We have two programs. One is our flagship program which is based in Cape Town. It’s a five-year program [which is] very intentional because we believe in long-term capacity building. You don’t grow leaders overnight. The girls join when they are 12. In that first year, we don’t even mention leadership or advocacy. It’s all about self-development.

What happens after the girls leave the program?

We now have three graduates. One of the graduates is very passionate about food systems because it’s something very close to her life, growing up in poverty and not having access to food. She clearly sees the linkages between that and climate adaptation in terms of accessing land and finding ways to mitigate what is happening in our environment.

[Black Girls Rising enabled her] to set up a community garden with her mum and also a program where she’s training community members on how to grow their own food. They saw that a lot of people want to start growing their own food, but they don’t have the resources. So, they started a garden library, which I’ve never heard of before. It’s a container where they have all the tools and resources like spades and seedlings. The community can come and borrow those tools to start their own community garden.

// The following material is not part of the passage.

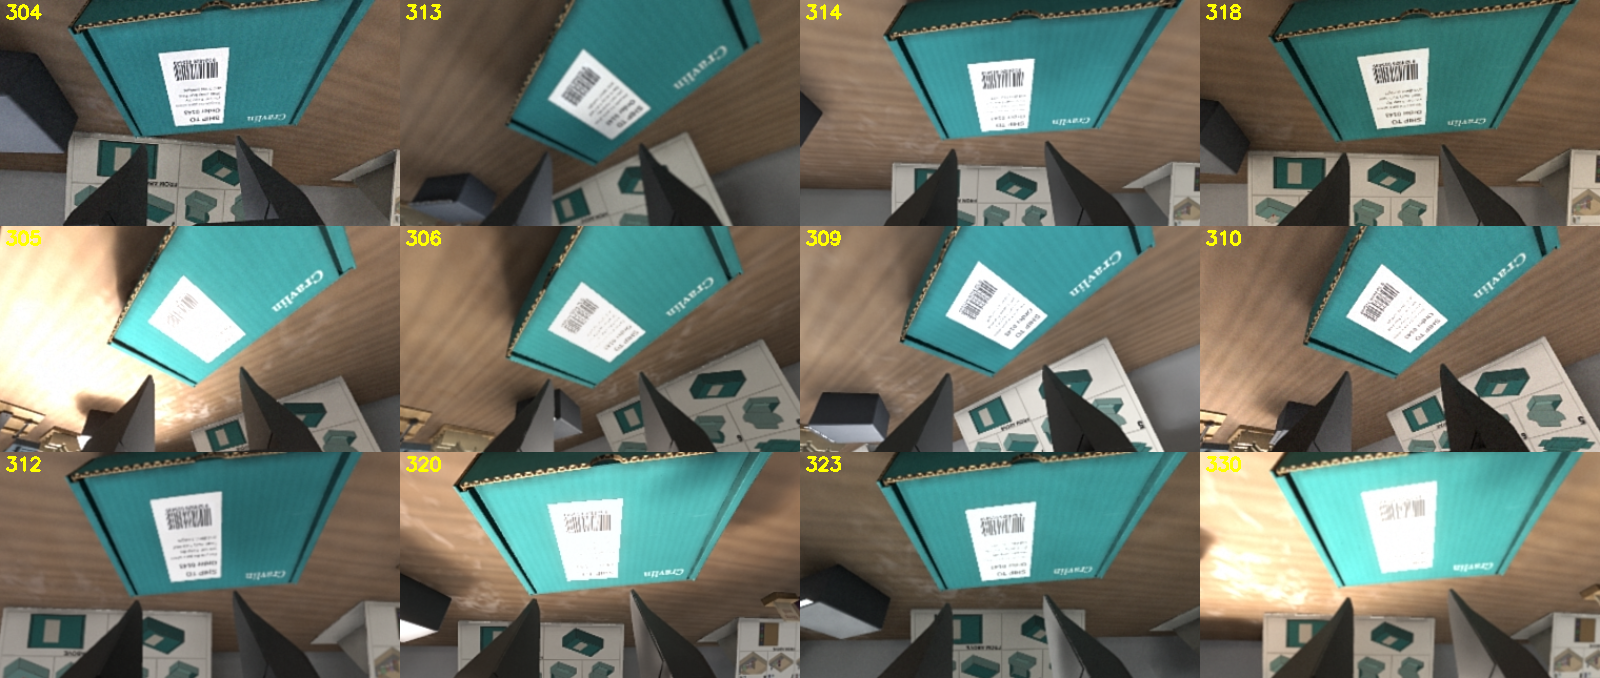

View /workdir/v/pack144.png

What advice would you give to others who want to take climate action?

Often when we think about climate tech and climate change, we think big, but often it’s the small steps. Start at home. Look at your own eco footprint. What are you doing, what are you consuming, how are you living your life? And then see if you can try to influence those around you to take an audit … From there, you build a muscle to go big.

Xoli Fuyani, founder of Black Girls Rising

The next year we start to introduce leadership and advocacy through workshops and trainings. In the third year, we create a playground for them where they can practice some of the skills that they’ve learned from us. 

In the last year of the program, we partner the girls with organizations that are really leading on a global scale. We find that they can better engage in those spaces because they’ve had practice engaging locally. They trust their voice, and they can ask difficult questions and really challenge the systems because of the journey that they’ve been through. 

So that’s our flagship program, but it’s very intensive and very expensive. We needed to find a way of scaling also, so we formed a two-year fellowship program which is for girls that are outside of our city. We currently have girls in the Eastern Cape and KwaZulu Natal in South Africa, Zambia and Kenya.